Minimal Learning Machine (MLM) applied to the Discretizable Molecular Distance Geometry Problem

Gradient of the MLM training objective function

From Eq. (7) of [1], we have $$J(y)=\sum_{i=1}^{k}(\delta^2(y,t_i)-\hat\delta_i^2)^2=\sum_{i=1}^{k}c_i^2(y),$$ where each $\hat\delta_i\in\mathbb{R}$ is constant e $c_i(y)=\delta^2(y,t_i)-\hat\delta_i^2$.
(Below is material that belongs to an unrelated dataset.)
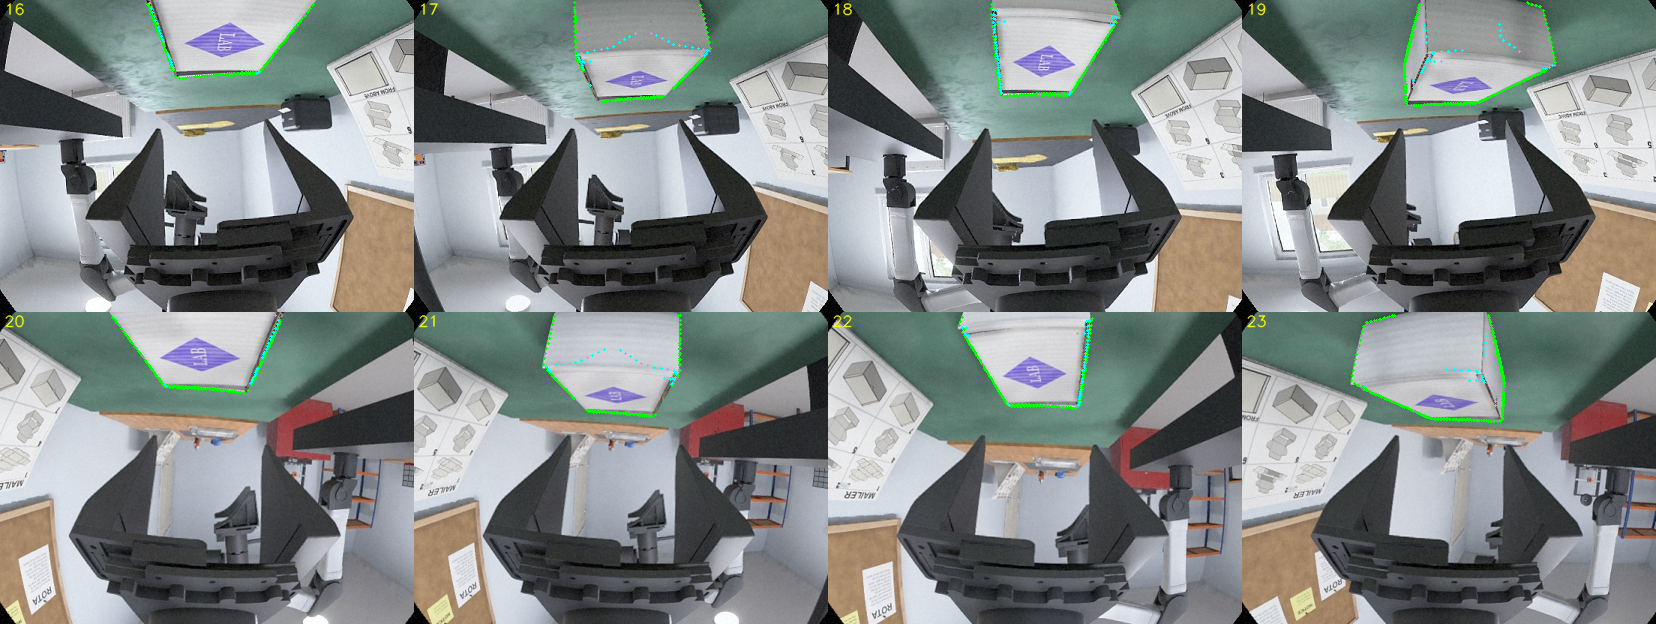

From this, we get $$\frac{\partial J(y)}{\partial y_j}=\sum_{i=1}^k\frac{\partial c_i^2(y)}{\partial y_j}=\sum_{i=1}^k2c_i(y)\frac{\partial c_i(y)}{\partial y_j}$$

If $\delta(y,t_i)=||y-t_i||2$ (Euclidean distance), then $$\frac{\partial c_i(y)}{\partial y_j}=\frac{\partial ((y-t_i)'(y-t_i) -\hat\delta^2_i)}{\partial y_j}=2(y_j-t{ij}).$$

Finally, we conclude that $$\frac{\partial J(y)}{\partial y_j}=4\sum_{i=1}^kc_i(y)(y_j-t_{ij})$$

References

  1. de Souza Junior, A. H., Corona, F., Barreto, G. A., Miche, Y., & Lendasse, A. (2015). Minimal learning machine: a novel supervised distance-based approach for regression and classification. Neurocomputing, 164, 34-44.

  2. 'Lavor, Carlile. "On generating instances for the molecular distance geometry problem." Global optimization. Springer, Boston, MA, 2006. 405-414.